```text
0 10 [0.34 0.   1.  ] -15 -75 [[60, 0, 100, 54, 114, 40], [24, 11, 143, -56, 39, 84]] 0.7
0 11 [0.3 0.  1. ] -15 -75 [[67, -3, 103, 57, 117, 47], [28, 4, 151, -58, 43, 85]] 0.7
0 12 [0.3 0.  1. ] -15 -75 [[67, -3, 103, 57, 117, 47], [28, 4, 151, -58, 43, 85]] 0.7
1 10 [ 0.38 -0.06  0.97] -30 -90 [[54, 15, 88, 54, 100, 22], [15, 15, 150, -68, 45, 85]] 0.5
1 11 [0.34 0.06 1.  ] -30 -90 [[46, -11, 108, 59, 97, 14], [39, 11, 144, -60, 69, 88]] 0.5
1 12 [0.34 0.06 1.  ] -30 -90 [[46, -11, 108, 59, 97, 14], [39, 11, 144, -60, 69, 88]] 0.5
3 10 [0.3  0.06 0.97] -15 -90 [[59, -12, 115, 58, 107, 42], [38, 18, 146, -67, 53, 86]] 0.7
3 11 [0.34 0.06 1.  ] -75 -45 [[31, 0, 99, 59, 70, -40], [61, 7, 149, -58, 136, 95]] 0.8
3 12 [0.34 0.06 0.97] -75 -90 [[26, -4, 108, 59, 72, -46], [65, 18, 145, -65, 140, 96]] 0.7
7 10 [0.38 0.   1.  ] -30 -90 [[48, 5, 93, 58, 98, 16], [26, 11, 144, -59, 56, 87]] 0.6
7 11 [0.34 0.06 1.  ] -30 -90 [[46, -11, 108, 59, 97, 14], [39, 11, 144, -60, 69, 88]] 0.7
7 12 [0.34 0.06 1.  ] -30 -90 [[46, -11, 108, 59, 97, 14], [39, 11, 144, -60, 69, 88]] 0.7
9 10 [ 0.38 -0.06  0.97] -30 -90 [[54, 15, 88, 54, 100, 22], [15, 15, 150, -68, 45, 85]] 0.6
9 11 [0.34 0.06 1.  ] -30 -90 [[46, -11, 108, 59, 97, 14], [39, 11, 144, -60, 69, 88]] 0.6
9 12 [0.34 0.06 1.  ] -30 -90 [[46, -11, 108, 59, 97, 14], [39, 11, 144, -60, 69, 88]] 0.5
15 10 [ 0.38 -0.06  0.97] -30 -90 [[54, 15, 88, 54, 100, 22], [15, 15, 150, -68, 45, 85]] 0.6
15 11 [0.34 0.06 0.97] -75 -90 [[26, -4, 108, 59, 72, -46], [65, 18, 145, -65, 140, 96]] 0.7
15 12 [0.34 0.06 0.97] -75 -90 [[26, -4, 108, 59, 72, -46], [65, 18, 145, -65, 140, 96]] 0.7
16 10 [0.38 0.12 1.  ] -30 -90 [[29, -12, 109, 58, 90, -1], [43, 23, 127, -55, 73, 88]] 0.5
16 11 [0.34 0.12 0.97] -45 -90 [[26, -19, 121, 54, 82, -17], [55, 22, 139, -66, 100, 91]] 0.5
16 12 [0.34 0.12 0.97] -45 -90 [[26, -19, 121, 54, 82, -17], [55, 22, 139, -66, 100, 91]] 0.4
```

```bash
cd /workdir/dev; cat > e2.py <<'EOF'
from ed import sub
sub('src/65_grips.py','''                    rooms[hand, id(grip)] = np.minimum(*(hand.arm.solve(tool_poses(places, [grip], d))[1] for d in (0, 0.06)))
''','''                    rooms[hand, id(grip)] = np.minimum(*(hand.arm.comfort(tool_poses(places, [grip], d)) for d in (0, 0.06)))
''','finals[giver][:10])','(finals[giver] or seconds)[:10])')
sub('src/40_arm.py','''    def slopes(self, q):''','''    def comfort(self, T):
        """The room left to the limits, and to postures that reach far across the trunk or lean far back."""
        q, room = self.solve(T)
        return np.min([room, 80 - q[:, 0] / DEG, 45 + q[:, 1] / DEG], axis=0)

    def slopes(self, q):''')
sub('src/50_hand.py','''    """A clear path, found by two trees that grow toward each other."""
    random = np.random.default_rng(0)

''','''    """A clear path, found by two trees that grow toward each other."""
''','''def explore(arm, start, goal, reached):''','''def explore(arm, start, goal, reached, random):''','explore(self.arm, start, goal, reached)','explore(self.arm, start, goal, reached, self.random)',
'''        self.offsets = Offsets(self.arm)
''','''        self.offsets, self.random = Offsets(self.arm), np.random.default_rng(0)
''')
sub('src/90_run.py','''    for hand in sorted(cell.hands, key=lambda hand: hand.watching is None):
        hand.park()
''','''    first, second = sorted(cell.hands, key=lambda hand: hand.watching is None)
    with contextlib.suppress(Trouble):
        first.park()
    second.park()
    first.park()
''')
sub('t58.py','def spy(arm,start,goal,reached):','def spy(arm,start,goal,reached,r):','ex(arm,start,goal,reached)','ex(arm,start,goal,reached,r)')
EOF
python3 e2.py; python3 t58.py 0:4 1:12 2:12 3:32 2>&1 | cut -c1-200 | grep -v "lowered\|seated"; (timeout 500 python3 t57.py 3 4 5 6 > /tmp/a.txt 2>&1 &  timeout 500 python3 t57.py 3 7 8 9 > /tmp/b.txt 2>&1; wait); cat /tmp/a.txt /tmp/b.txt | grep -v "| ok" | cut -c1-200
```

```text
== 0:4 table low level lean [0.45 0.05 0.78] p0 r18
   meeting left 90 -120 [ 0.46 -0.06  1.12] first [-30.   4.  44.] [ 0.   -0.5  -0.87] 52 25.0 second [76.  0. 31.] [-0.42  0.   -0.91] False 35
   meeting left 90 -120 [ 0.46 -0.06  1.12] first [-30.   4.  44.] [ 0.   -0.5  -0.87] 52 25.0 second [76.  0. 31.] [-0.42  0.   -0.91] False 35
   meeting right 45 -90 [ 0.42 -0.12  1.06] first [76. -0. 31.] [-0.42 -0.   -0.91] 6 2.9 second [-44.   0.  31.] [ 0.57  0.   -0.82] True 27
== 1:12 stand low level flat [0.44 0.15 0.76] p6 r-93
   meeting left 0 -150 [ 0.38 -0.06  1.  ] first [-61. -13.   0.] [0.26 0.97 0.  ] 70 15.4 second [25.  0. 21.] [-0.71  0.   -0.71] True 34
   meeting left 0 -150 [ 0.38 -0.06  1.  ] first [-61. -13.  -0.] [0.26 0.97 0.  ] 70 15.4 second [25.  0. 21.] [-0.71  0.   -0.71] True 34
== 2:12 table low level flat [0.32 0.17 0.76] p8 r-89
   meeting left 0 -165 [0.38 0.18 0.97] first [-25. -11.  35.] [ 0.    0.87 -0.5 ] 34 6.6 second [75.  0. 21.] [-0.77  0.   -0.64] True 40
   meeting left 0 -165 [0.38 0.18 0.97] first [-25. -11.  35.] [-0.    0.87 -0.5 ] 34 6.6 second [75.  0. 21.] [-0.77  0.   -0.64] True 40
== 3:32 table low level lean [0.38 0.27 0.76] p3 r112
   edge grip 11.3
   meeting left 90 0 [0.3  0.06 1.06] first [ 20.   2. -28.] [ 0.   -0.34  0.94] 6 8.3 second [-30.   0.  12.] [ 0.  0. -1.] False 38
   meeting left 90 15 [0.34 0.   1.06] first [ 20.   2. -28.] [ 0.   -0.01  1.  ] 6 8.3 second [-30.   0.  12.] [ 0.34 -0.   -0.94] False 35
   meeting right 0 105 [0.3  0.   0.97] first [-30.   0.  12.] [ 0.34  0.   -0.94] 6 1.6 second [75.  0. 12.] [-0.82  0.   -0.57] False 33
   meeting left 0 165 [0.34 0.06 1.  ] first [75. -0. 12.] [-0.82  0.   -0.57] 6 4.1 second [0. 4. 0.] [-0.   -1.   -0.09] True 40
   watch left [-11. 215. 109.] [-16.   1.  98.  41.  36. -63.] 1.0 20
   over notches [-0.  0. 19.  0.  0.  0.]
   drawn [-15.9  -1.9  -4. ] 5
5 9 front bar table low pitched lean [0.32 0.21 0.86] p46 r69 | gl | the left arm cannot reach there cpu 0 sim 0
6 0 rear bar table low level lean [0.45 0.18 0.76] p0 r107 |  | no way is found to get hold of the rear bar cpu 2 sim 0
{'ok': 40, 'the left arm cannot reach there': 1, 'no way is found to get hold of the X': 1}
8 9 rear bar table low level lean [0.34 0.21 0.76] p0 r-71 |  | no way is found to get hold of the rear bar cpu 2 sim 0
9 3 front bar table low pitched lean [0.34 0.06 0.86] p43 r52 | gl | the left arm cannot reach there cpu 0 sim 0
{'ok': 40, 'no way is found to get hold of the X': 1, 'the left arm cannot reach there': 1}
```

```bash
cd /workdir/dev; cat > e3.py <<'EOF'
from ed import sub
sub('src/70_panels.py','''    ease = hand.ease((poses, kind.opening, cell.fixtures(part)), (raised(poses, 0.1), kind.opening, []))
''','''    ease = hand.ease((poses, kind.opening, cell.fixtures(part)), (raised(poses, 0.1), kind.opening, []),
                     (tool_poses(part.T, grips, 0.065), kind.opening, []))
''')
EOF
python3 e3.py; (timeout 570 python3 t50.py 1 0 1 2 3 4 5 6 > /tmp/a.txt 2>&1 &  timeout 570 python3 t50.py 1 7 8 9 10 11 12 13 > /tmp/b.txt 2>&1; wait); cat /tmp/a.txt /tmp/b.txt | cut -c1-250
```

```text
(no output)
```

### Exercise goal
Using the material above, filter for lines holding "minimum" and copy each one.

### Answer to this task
sub('src/65_grips.py','''                    rooms[hand, id(grip)] = np.minimum(*(hand.arm.solve(tool_poses(places, [grip], d))[1] for d in (0, 0.06)))
''','''                    rooms[hand, id(grip)] = np.minimum(*(hand.arm.comfort(tool_poses(places, [grip], d)) for d in (0, 0.06)))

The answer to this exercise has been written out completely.